Your Mail

ÚÑÈí

 

Counseling:

Ask the Scholar

|

Ask About Islam

|

Hajj & `Umrah

|

Cyber Counselor

|

Parenting Counselor

 

Search »

Advanced Search »

 


Devastation, Death Scar Jenin Camp Children

"My house was destroyed, my schoolbag and books are gone”

JENIN REFUGEE CAMP, West Bank, April 28 (IslamOnline & News Agencies) - One school has reopened, psychologists have been dispatched to help out, but most children in this war-scarred camp look dazed and confused, with behaviors ranging from borderline autism to hyperactivity.

Omar, 12, is sitting on a crushed water tank. If it were not for the scene of devastation all around, one could think he was taking in the sun on a warm spring afternoon.

"Nowhere to go, no house, nothing," he says in a faint voice.

Israeli tanks and bulldozers flattened Jenin refugee camp in the fierce nine-day battle that ended April 12 amid Palestinian charges of an Israeli massacre of hundreds of civilians.

The fighting, which left 23 Israeli occupation soldiers dead, was the heaviest in Israel's month-long offensive in the West Bank. The bloody events are currently under investigation by a UN fact-finding team, Agence France-Presse (AFP) reported.

When asked why he does not go to school, Omar answers: "No bag, no books, everything's gone, two martyrs in my home."

He then points to a pile of rubble a few meters away: "My house."

His friend Samer, 11, has a sad smile on his face: "I stay with him all day. We wait for sunset and then I go home. Thank God, my house is still standing."

But after praising God for his good fortune, Samer looks embarrassed and goes quiet.

Omar stutters: "I stay with friends of my family, it's not like home though."

Ahmed, 8, and Ehab, 9, do not go to school either. They keep themselves busy collecting torn iron and aluminum off the ground which they sell for barely a penny.

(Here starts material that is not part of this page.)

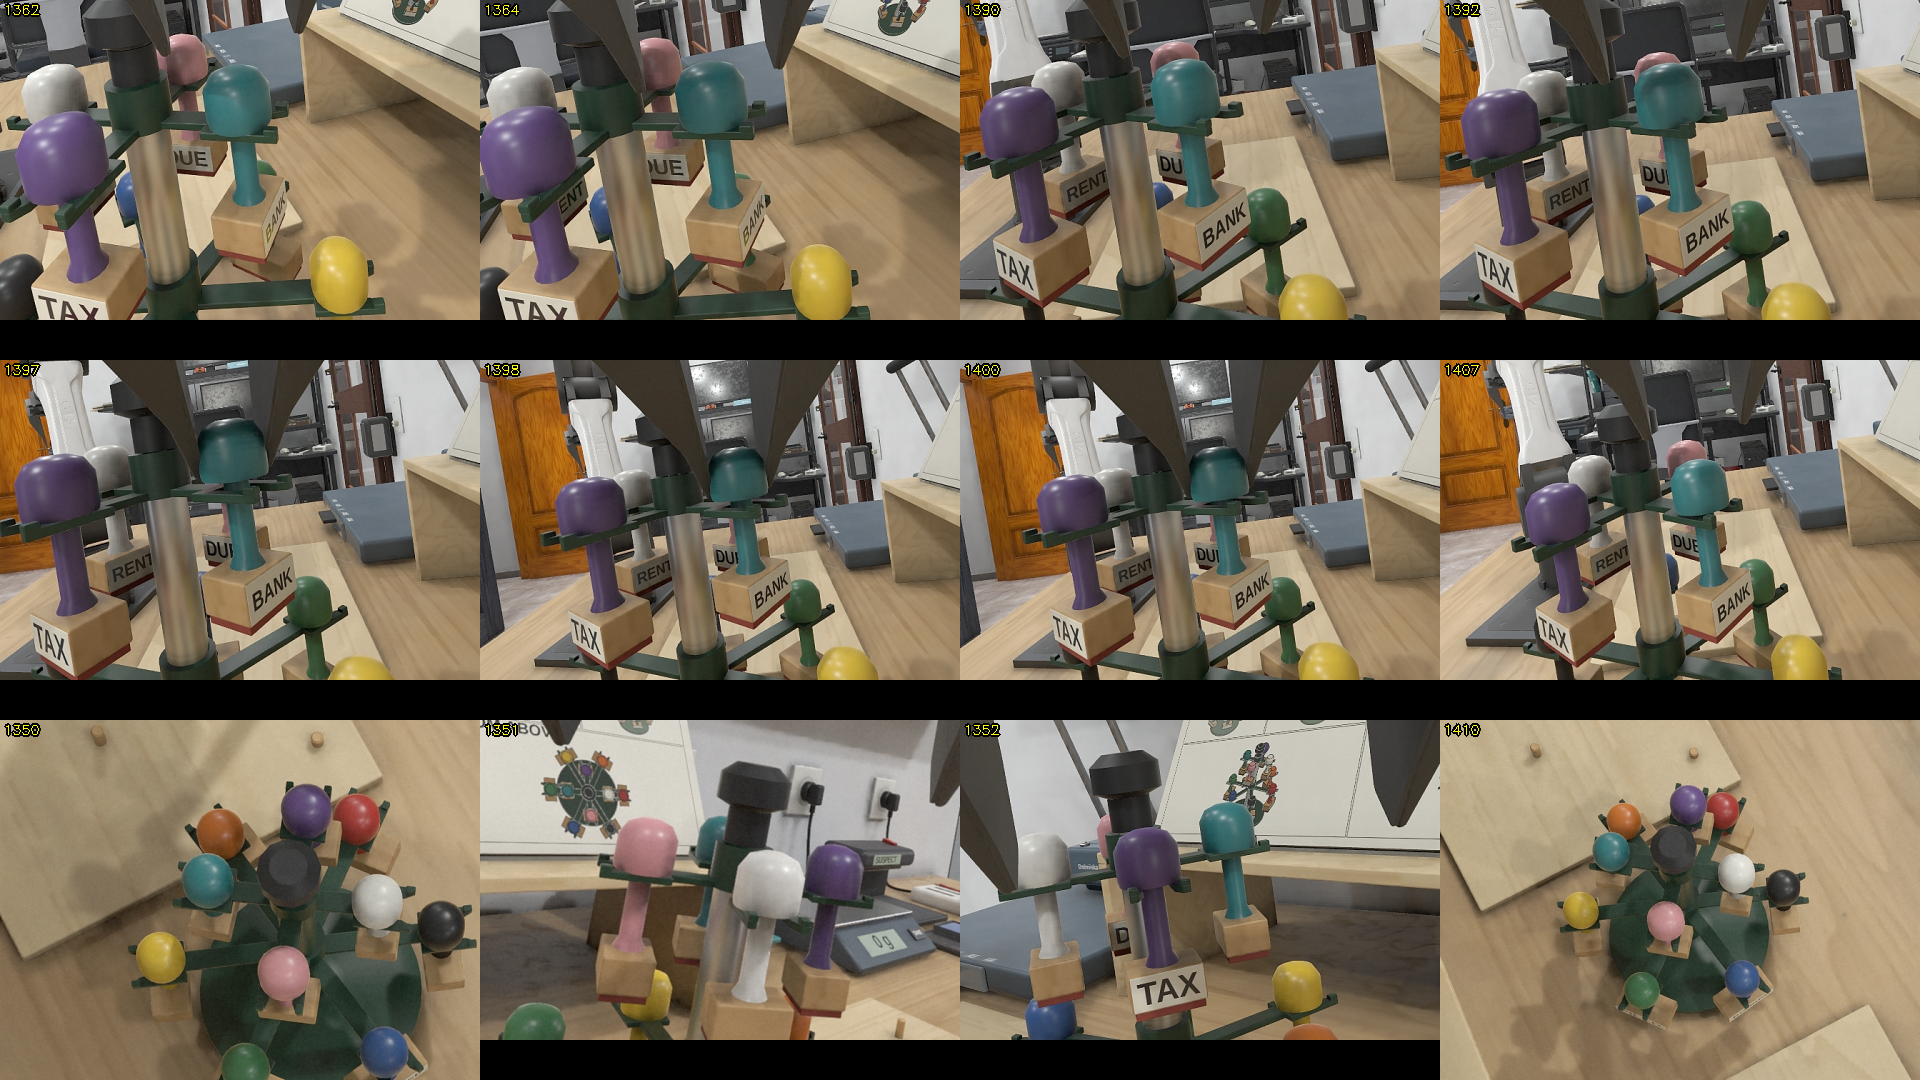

They are aware of the presence of unexploded booby traps and ammunition hidden under the rubble but they tirelessly dig through.

"I'm not afraid, plus it's worth it. I brought biscuits and juice back home yesterday," Ahmed brags.

"You're afraid. Come on. You know that some kids got injured when bombs went off," interjects Ehab.

Listening to his friend, Ahmed bashfully admits to his fear of explosives but says, like many other boys walking through the wrecked camp, that he has nothing else to do.

"My house was destroyed, my schoolbag and books are gone, I can't go back to school like that," he explains.

But Ahmed and Ehab say they have plans for the future. Ahmed will be a construction worker: "With my friends, we'll build beautiful houses in the camp."

Ehab says he will be a teacher.

One mother explains that she is worried about the explosives buried in the camp's ruins. "My children are not allowed to play in the rubble. I keep them home because it's too dangerous," says Tharwat Ghul, 32, who has four children.

But Ghul's house is almost intact, which makes it easier for her to keep tabs on her children.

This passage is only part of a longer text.